Lecture
Bauhaus 100th Anniversary: Women of Modernism

Weaving Class on the Bauhaus Stairway in Dessau 1927/28
Weaving Class on the Bauhaus Stairway in Dessau 1927/28 © Public Domain

Keynote by Dr. Regina Bittner, Bauhaus Dessau:

Royal Ontario Museum

"Women of Modernism: Expanding the Bauhaus Canon"

Co-presented by the Goethe-Institut & the Royal Ontario Museum
Regina Bittner is a guest of the Goethe-Institut


Celebrate the centenary of the famed Bauhaus school with Regina Bittner, director of the Bauhaus Dessau Foundation, as she explores the lives and works of prominent female alumnae who made their careers in London during the 1930s, including Edith Tudor-Hart and Margaret Leischner. Often underrepresented in Bauhaus histories, the careers of these prominent women serve as a point of departure to discuss the transgressive gender roles at the Avantgarde School in Dessau – a place where gender and aesthetic emancipation were deeply interwoven.  

The photographer Edith Tudor-Hart  captured the very moment of the opening of the ISOKON Buildling in London on 9 July 1934, when two women – Rosemary Pritchard, a director of Isokon Ltd, and Thelma Cazalet, member of the British parliament – cast a bottle of beer against the bow of the entrance arcade, a ceremony very much in the tradition of christening a ship. The modern service apartment house became a temporary home for such prominent emigrees like Walter and Ise Gropius or Marcel Breuer. 
Edith Tudor-Hart had studied at the Bauhaus as well, but did not belong to the predominantly male circle of prominent emigrees in London in the 1930s. Similar to Margaret Leischner, a weaver from the Bauhaus, those women made their career in the British capital. The lecture takes their London careers after the Bauhaus as a point of departure to discuss the striving for transgressing gender roles at the avantgarde school in Dessau as a place where gender and aesthetic emancipation where deeply interwoven.       

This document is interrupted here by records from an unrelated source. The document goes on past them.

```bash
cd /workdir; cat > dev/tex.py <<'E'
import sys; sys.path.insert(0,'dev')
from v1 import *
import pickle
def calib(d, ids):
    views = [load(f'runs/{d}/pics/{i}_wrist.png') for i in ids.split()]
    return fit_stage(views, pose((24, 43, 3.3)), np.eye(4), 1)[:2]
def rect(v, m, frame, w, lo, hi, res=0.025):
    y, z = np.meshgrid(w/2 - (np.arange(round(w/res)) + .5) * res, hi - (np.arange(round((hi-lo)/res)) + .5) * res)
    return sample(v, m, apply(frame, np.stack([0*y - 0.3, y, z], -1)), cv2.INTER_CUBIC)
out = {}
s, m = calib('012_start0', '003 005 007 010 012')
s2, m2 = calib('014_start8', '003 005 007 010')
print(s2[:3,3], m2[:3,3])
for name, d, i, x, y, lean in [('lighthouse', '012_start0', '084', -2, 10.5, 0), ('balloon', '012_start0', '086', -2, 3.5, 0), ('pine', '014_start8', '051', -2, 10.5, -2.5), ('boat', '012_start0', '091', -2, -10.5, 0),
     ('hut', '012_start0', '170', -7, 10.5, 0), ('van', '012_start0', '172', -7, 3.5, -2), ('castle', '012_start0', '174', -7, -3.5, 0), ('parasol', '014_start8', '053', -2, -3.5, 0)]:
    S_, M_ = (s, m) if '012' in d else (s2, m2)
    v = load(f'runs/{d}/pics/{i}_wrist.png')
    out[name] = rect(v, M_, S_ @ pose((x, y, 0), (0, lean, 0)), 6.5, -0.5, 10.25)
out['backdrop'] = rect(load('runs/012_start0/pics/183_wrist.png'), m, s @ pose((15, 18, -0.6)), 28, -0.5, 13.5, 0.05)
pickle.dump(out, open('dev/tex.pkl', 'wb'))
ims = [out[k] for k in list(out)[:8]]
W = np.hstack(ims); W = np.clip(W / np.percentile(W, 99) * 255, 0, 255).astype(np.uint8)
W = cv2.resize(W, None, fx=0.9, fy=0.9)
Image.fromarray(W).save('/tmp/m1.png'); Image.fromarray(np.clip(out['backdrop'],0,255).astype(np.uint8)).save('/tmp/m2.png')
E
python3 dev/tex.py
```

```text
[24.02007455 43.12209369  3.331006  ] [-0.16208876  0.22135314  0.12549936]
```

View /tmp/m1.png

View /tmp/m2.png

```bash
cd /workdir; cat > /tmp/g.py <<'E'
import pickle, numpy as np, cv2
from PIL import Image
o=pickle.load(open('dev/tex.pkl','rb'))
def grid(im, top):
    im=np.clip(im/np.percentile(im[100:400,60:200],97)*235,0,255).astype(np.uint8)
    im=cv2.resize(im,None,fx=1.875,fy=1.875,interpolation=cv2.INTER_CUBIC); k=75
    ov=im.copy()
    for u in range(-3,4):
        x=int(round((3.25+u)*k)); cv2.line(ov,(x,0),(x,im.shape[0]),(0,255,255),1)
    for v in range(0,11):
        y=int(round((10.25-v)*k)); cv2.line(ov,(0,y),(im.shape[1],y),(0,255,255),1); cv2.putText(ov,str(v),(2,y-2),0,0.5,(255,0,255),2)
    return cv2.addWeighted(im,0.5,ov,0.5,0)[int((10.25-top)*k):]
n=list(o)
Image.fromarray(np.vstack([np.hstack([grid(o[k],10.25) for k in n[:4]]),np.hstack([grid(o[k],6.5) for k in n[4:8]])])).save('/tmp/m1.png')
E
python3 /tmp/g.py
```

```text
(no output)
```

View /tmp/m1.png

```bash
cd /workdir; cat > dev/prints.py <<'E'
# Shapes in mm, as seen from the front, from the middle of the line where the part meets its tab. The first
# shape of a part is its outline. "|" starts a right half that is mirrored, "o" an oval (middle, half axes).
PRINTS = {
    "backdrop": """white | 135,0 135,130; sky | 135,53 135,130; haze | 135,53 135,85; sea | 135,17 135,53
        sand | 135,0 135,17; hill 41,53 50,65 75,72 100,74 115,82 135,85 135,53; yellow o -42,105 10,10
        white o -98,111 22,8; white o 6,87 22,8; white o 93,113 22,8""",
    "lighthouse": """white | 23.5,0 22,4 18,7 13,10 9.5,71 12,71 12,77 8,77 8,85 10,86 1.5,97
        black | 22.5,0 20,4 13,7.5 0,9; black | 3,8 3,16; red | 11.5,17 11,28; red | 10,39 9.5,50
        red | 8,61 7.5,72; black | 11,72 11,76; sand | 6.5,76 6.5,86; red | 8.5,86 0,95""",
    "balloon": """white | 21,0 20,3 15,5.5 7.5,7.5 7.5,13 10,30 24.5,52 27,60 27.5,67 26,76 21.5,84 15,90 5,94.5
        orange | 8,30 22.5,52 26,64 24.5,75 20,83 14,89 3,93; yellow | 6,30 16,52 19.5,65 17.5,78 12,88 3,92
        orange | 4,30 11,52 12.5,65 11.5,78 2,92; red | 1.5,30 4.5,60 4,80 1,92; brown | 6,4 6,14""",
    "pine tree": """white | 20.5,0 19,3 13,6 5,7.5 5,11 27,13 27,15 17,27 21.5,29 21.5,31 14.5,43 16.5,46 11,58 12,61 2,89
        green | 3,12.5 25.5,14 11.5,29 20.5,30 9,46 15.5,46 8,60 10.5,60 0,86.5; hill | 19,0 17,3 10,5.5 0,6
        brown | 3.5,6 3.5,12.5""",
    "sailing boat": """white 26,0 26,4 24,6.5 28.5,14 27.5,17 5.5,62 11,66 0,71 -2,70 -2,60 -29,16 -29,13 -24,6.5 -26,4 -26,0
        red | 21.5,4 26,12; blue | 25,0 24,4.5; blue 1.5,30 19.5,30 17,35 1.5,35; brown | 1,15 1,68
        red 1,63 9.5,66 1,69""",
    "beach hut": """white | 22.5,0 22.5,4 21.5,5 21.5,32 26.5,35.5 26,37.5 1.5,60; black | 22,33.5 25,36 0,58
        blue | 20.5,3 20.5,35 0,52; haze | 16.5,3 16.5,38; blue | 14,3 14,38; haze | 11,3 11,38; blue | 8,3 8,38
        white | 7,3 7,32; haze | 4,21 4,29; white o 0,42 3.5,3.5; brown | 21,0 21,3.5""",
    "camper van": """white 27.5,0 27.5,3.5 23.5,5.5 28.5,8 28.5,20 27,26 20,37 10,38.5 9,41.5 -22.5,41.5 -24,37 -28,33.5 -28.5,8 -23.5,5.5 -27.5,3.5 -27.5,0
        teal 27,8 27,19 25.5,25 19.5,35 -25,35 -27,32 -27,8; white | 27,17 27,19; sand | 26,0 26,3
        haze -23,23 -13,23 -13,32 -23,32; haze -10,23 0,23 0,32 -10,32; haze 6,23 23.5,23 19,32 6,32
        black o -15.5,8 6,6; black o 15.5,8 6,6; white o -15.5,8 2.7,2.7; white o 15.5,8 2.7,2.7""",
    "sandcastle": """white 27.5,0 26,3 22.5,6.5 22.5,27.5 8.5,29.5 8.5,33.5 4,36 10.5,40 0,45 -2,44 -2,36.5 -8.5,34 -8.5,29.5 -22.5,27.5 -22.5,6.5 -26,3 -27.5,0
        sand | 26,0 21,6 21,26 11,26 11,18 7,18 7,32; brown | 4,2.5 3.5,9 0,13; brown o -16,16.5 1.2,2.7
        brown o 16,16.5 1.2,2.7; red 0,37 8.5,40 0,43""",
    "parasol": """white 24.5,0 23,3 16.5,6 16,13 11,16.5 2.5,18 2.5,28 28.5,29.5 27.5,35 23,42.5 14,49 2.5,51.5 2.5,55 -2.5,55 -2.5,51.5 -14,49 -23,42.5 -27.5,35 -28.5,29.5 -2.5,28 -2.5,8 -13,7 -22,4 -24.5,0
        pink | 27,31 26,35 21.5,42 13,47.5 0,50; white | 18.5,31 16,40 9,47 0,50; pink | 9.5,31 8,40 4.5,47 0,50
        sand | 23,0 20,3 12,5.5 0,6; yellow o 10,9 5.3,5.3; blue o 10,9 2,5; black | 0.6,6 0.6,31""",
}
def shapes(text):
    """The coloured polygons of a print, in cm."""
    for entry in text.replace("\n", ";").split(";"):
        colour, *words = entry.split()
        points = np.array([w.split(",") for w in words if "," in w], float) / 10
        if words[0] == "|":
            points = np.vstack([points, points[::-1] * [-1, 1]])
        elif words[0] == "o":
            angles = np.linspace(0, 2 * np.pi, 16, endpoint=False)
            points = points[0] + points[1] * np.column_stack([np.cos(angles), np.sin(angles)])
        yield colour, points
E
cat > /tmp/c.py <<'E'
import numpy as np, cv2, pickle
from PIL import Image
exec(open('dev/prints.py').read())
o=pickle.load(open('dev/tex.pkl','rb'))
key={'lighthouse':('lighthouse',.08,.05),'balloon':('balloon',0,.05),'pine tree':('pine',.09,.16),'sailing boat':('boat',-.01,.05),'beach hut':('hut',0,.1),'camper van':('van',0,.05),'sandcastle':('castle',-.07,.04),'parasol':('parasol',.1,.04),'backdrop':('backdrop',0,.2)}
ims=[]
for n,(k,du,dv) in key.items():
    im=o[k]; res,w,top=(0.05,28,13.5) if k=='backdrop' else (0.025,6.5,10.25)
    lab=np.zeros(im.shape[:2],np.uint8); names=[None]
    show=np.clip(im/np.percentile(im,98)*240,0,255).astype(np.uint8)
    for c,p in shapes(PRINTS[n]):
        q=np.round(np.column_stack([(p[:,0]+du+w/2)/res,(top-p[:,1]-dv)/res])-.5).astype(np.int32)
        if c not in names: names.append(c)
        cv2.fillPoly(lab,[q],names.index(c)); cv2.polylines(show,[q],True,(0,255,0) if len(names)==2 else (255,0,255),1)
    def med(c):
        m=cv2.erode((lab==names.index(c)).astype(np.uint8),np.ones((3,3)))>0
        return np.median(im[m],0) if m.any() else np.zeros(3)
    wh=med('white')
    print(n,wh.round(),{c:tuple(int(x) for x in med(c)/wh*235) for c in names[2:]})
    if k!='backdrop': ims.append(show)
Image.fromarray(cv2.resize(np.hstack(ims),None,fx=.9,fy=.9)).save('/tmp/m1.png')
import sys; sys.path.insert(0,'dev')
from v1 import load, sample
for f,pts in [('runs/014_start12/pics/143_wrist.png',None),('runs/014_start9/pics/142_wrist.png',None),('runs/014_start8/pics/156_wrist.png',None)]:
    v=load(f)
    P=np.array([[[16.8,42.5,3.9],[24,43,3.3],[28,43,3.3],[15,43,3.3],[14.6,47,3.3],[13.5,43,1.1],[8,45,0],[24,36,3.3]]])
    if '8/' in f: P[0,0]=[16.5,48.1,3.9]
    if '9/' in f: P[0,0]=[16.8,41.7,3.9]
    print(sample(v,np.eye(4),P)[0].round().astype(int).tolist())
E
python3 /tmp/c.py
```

Regina Bittner (PhD) studied cultural theory and art history at Leipzig University and received her doctorate from the Institute for European Ethnology at the Humboldt Universität zu Berlin. As head of the Academy of the Bauhaus Dessau Foundation she is responsible for the conceptualisation and teaching of the postgraduate programme for design and global modernism studies, the Bauhaus Lab and the COOP Design Research programme. Since 2018 she has held a professorship for Art History at the Martin Luther University Halle. The main focal points of her work in research and teaching are architecture and design theory and history, the modern era and migration, the cultural history of modernism and heritage studies. Her most recent curatorial and publication projects include 'Craft becomes modern. The Bauhaus in the making' (in collaboration with Renee Padt 2017),  'In Reserve: The Household! Historic Models and Contemporary Positions from the Bauhaus' (in collaboration with Elke Krasny) and  'The Bauhaus in Calcutta. An Encounter of the Cosmopolitan Avant-garde' (in collaboration with Kathrin Rhomberg, 2013).

The Lecture will take place in the ROM's Eaton Theatre, followed by an informal reception in the ROM's Theatre Rotunda.

Doors open: 6:30pm, Lecture: 7-8pm

Tickets will be available for purchase starting 24 September through the ROM.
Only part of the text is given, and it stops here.